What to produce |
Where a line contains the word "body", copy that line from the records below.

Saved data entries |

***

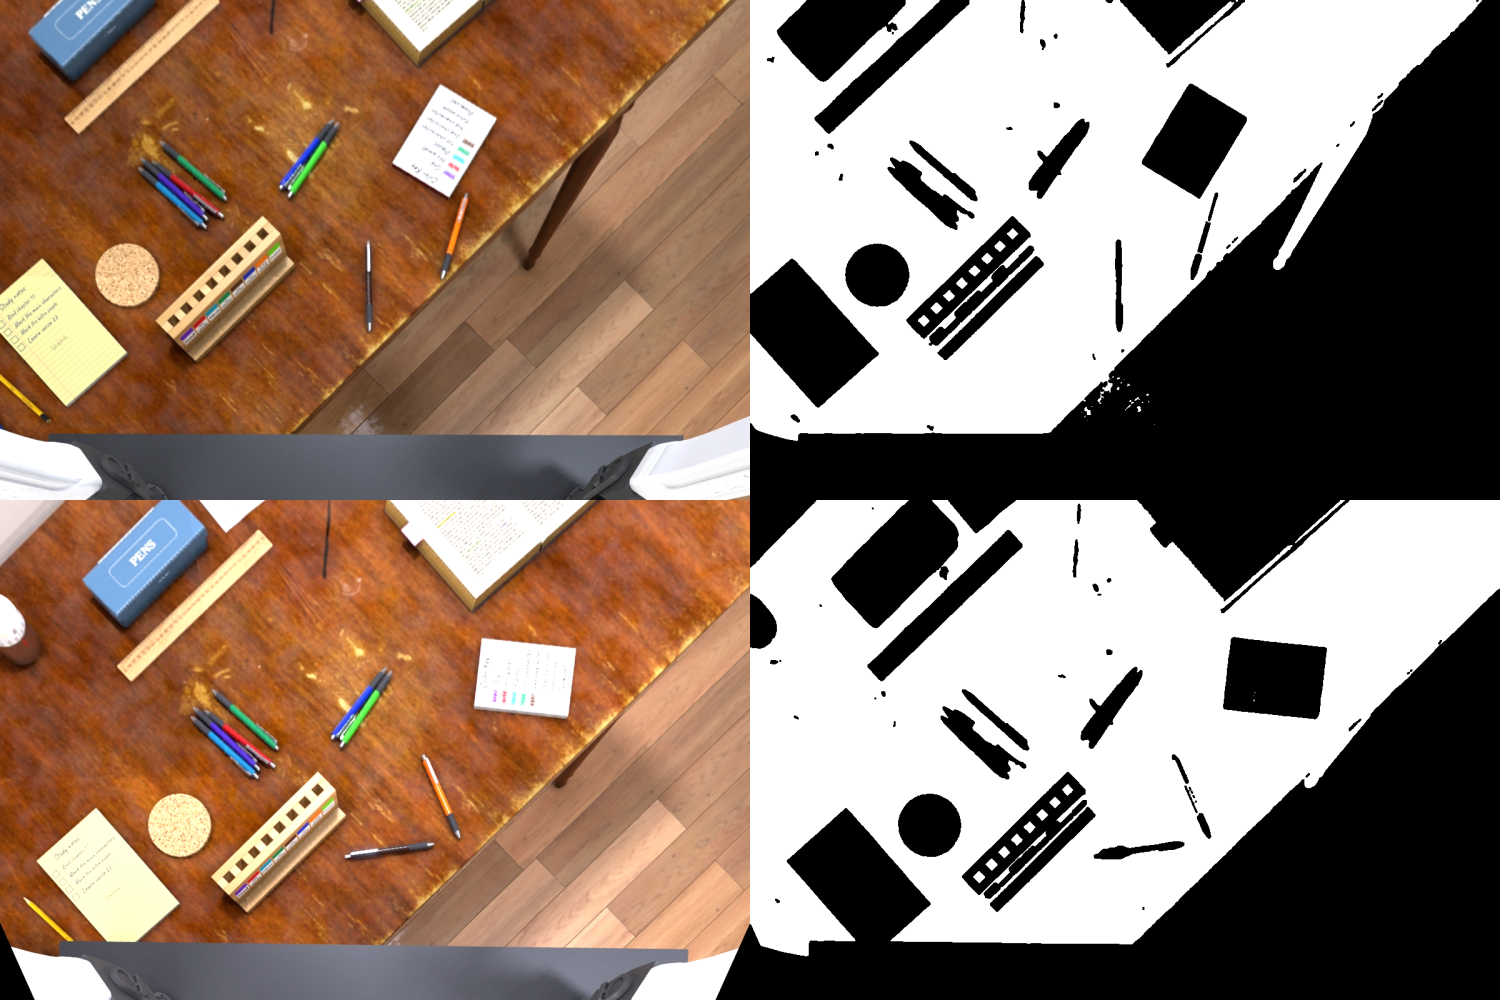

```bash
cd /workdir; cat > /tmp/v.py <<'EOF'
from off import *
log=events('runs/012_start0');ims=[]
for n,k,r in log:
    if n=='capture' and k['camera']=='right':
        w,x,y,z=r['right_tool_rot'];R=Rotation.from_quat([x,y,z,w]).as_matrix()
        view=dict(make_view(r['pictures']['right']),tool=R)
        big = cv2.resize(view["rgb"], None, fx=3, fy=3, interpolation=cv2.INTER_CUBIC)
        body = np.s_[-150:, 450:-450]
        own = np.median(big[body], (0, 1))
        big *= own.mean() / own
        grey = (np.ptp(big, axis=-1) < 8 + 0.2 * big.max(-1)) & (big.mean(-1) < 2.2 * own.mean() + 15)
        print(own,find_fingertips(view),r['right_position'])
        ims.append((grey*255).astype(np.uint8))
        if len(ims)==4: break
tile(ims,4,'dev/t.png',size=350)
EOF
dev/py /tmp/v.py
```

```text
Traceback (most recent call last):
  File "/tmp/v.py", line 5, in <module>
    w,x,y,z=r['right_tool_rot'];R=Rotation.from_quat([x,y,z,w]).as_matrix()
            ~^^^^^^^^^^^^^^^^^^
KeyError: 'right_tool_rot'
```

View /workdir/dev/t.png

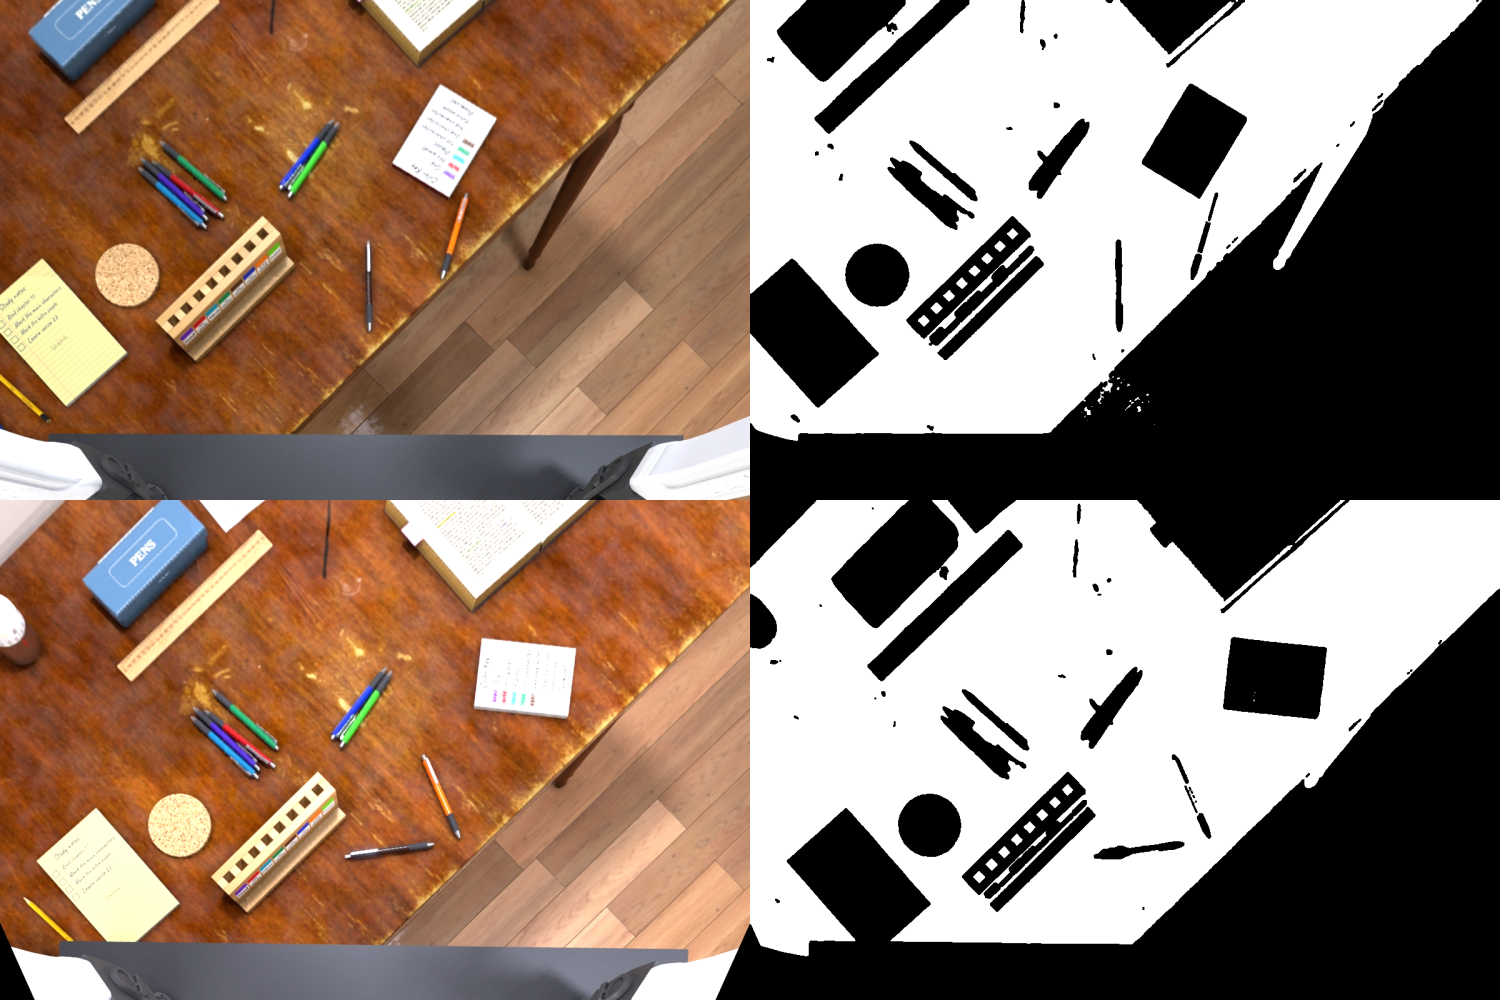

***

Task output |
        body = np.s_[-150:, 450:-450]
        own = np.median(big[body], (0, 1))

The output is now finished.